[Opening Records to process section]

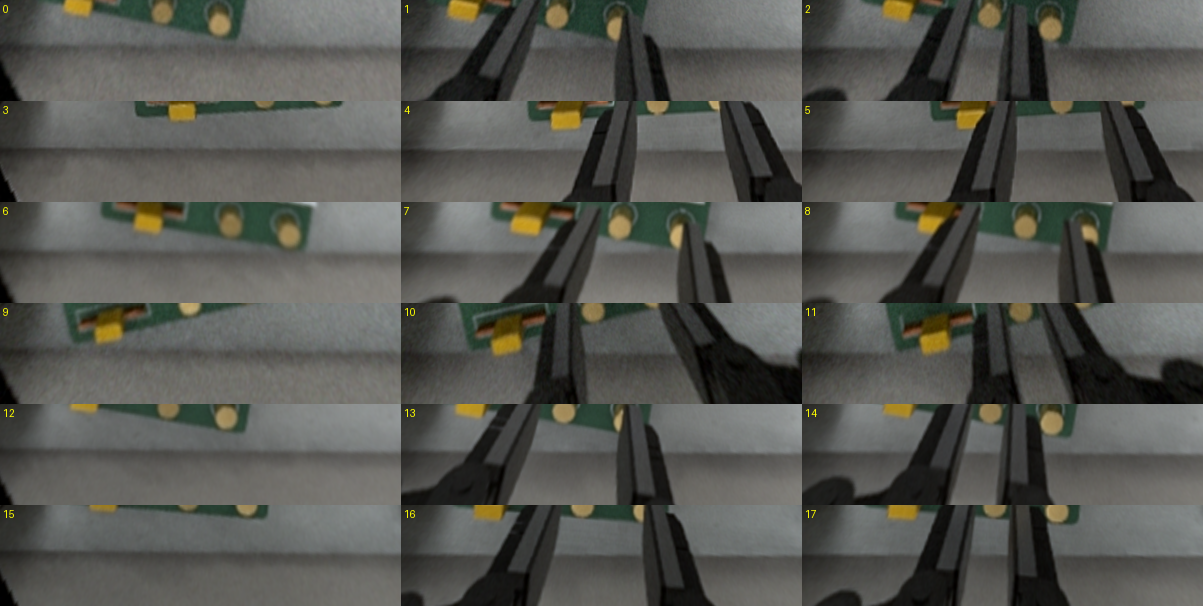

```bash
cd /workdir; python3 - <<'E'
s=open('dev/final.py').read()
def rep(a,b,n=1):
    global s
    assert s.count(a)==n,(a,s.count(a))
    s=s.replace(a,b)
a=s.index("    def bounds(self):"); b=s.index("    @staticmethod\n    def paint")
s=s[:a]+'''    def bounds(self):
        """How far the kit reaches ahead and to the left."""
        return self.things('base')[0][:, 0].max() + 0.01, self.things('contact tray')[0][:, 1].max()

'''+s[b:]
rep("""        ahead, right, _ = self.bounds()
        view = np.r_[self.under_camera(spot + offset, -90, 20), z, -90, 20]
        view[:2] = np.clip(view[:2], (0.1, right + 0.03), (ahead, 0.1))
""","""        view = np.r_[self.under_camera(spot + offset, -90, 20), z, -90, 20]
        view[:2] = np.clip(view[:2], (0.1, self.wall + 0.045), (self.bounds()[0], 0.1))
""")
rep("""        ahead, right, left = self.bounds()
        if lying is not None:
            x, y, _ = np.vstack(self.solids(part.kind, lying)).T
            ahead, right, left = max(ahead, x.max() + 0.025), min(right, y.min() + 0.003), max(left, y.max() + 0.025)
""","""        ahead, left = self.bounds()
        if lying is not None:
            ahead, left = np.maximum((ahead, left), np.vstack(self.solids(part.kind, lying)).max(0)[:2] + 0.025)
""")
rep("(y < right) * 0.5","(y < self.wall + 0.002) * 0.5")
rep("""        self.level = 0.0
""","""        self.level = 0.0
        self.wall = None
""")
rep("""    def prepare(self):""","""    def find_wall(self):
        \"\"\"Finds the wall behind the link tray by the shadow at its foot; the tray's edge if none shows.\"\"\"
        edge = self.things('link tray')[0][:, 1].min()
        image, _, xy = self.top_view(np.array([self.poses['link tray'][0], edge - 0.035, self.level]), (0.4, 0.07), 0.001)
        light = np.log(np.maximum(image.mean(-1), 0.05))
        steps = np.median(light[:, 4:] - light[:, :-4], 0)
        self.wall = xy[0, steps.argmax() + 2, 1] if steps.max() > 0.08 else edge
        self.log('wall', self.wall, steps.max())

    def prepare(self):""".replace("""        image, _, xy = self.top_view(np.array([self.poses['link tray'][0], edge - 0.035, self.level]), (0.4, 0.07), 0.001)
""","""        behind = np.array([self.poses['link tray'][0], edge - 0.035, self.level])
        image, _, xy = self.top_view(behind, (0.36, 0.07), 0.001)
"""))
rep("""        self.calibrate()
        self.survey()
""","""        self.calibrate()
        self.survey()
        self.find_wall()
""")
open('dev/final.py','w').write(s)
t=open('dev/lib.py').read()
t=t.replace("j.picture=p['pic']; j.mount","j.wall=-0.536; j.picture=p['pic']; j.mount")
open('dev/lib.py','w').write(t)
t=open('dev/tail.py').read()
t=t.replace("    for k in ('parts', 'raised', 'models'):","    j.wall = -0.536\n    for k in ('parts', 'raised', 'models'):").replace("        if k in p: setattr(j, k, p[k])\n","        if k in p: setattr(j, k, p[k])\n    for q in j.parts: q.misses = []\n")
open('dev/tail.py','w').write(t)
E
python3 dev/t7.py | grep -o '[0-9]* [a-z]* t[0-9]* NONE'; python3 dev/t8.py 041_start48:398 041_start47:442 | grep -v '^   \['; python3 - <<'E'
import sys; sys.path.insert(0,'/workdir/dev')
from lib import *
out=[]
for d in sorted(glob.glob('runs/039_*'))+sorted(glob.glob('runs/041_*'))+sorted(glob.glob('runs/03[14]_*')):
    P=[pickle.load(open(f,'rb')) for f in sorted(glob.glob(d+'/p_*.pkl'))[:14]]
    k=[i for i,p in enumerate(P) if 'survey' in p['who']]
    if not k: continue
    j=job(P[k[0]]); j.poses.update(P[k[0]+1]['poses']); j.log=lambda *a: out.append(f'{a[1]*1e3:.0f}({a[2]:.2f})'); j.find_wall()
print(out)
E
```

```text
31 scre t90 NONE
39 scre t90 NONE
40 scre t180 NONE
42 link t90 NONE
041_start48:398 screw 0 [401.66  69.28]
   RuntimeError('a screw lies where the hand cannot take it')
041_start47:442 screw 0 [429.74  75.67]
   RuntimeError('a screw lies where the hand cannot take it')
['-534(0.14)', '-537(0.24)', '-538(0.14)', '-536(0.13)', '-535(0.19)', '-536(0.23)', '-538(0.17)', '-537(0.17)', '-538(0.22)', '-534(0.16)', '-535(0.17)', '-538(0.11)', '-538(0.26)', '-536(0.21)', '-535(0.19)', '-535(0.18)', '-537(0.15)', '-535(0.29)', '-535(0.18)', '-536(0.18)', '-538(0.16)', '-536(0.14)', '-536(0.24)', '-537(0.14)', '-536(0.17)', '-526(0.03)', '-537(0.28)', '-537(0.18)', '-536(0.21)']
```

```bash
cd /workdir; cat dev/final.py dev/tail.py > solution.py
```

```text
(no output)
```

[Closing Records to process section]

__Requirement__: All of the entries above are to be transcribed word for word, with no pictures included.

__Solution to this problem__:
```bash
cd /workdir; python3 - <<'E'
s=open('dev/final.py').read()
def rep(a,b,n=1):
    global s
    assert s.count(a)==n,(a,s.count(a))
    s=s.replace(a,b)
a=s.index("    def bounds(self):"); b=s.index("    @staticmethod\n    def paint")
s=s[:a]+'''    def bounds(self):
        """How far the kit reaches ahead and to the left."""
        return self.things('base')[0][:, 0].max() + 0.01, self.things('contact tray')[0][:, 1].max()

'''+s[b:]
rep("""        ahead, right, _ = self.bounds()
        view = np.r_[self.under_camera(spot + offset, -90, 20), z, -90, 20]
        view[:2] = np.clip(view[:2], (0.1, right + 0.03), (ahead, 0.1))
""","""        view = np.r_[self.under_camera(spot + offset, -90, 20), z, -90, 20]
        view[:2] = np.clip(view[:2], (0.1, self.wall + 0.045), (self.bounds()[0], 0.1))
""")
rep("""        ahead, right, left = self.bounds()
        if lying is not None:
            x, y, _ = np.vstack(self.solids(part.kind, lying)).T
            ahead, right, left = max(ahead, x.max() + 0.025), min(right, y.min() + 0.003), max(left, y.max() + 0.025)
""","""        ahead, left = self.bounds()
        if lying is not None:
            ahead, left = np.maximum((ahead, left), np.vstack(self.solids(part.kind, lying)).max(0)[:2] + 0.025)
""")
rep("(y < right) * 0.5","(y < self.wall + 0.002) * 0.5")
rep("""        self.level = 0.0
""","""        self.level = 0.0
        self.wall = None
""")
rep("""    def prepare(self):""","""    def find_wall(self):
        \"\"\"Finds the wall behind the link tray by the shadow at its foot; the tray's edge if none shows.\"\"\"
        edge = self.things('link tray')[0][:, 1].min()
        image, _, xy = self.top_view(np.array([self.poses['link tray'][0], edge - 0.035, self.level]), (0.4, 0.07), 0.001)
        light = np.log(np.maximum(image.mean(-1), 0.05))
        steps = np.median(light[:, 4:] - light[:, :-4], 0)
        self.wall = xy[0, steps.argmax() + 2, 1] if steps.max() > 0.08 else edge
        self.log('wall', self.wall, steps.max())

    def prepare(self):""".replace("""        image, _, xy = self.top_view(np.array([self.poses['link tray'][0], edge - 0.035, self.level]), (0.4, 0.07), 0.001)
""","""        behind = np.array([self.poses['link tray'][0], edge - 0.035, self.level])
        image, _, xy = self.top_view(behind, (0.36, 0.07), 0.001)
"""))
rep("""        self.calibrate()
        self.survey()
""","""        self.calibrate()
        self.survey()
        self.find_wall()
""")
open('dev/final.py','w').write(s)
t=open('dev/lib.py').read()
t=t.replace("j.picture=p['pic']; j.mount","j.wall=-0.536; j.picture=p['pic']; j.mount")
open('dev/lib.py','w').write(t)
t=open('dev/tail.py').read()
t=t.replace("    for k in ('parts', 'raised', 'models'):","    j.wall = -0.536\n    for k in ('parts', 'raised', 'models'):").replace("        if k in p: setattr(j, k, p[k])\n","        if k in p: setattr(j, k, p[k])\n    for q in j.parts: q.misses = []\n")
open('dev/tail.py','w').write(t)
E
python3 dev/t7.py | grep -o '[0-9]* [a-z]* t[0-9]* NONE'; python3 dev/t8.py 041_start48:398 041_start47:442 | grep -v '^   \['; python3 - <<'E'
import sys; sys.path.insert(0,'/workdir/dev')
from lib import *
out=[]
for d in sorted(glob.glob('runs/039_*'))+sorted(glob.glob('runs/041_*'))+sorted(glob.glob('runs/03[14]_*')):
    P=[pickle.load(open(f,'rb')) for f in sorted(glob.glob(d+'/p_*.pkl'))[:14]]
    k=[i for i,p in enumerate(P) if 'survey' in p['who']]
    if not k: continue
    j=job(P[k[0]]); j.poses.update(P[k[0]+1]['poses']); j.log=lambda *a: out.append(f'{a[1]*1e3:.0f}({a[2]:.2f})'); j.find_wall()
print(out)
E
```

```text
31 scre t90 NONE
39 scre t90 NONE
40 scre t180 NONE
42 link t90 NONE
041_start48:398 screw 0 [401.66  69.28]
   RuntimeError('a screw lies where the hand cannot take it')
041_start47:442 screw 0 [429.74  75.67]
   RuntimeError('a screw lies where the hand cannot take it')
['-534(0.14)', '-537(0.24)', '-538(0.14)', '-536(0.13)', '-535(0.19)', '-536(0.23)', '-538(0.17)', '-537(0.17)', '-538(0.22)', '-534(0.16)', '-535(0.17)', '-538(0.11)', '-538(0.26)', '-536(0.21)', '-535(0.19)', '-535(0.18)', '-537(0.15)', '-535(0.29)', '-535(0.18)', '-536(0.18)', '-538(0.16)', '-536(0.14)', '-536(0.24)', '-537(0.14)', '-536(0.17)', '-526(0.03)', '-537(0.28)', '-537(0.18)', '-536(0.21)']
```

```bash
cd /workdir; cat dev/final.py dev/tail.py > solution.py
```

```text
(no output)
```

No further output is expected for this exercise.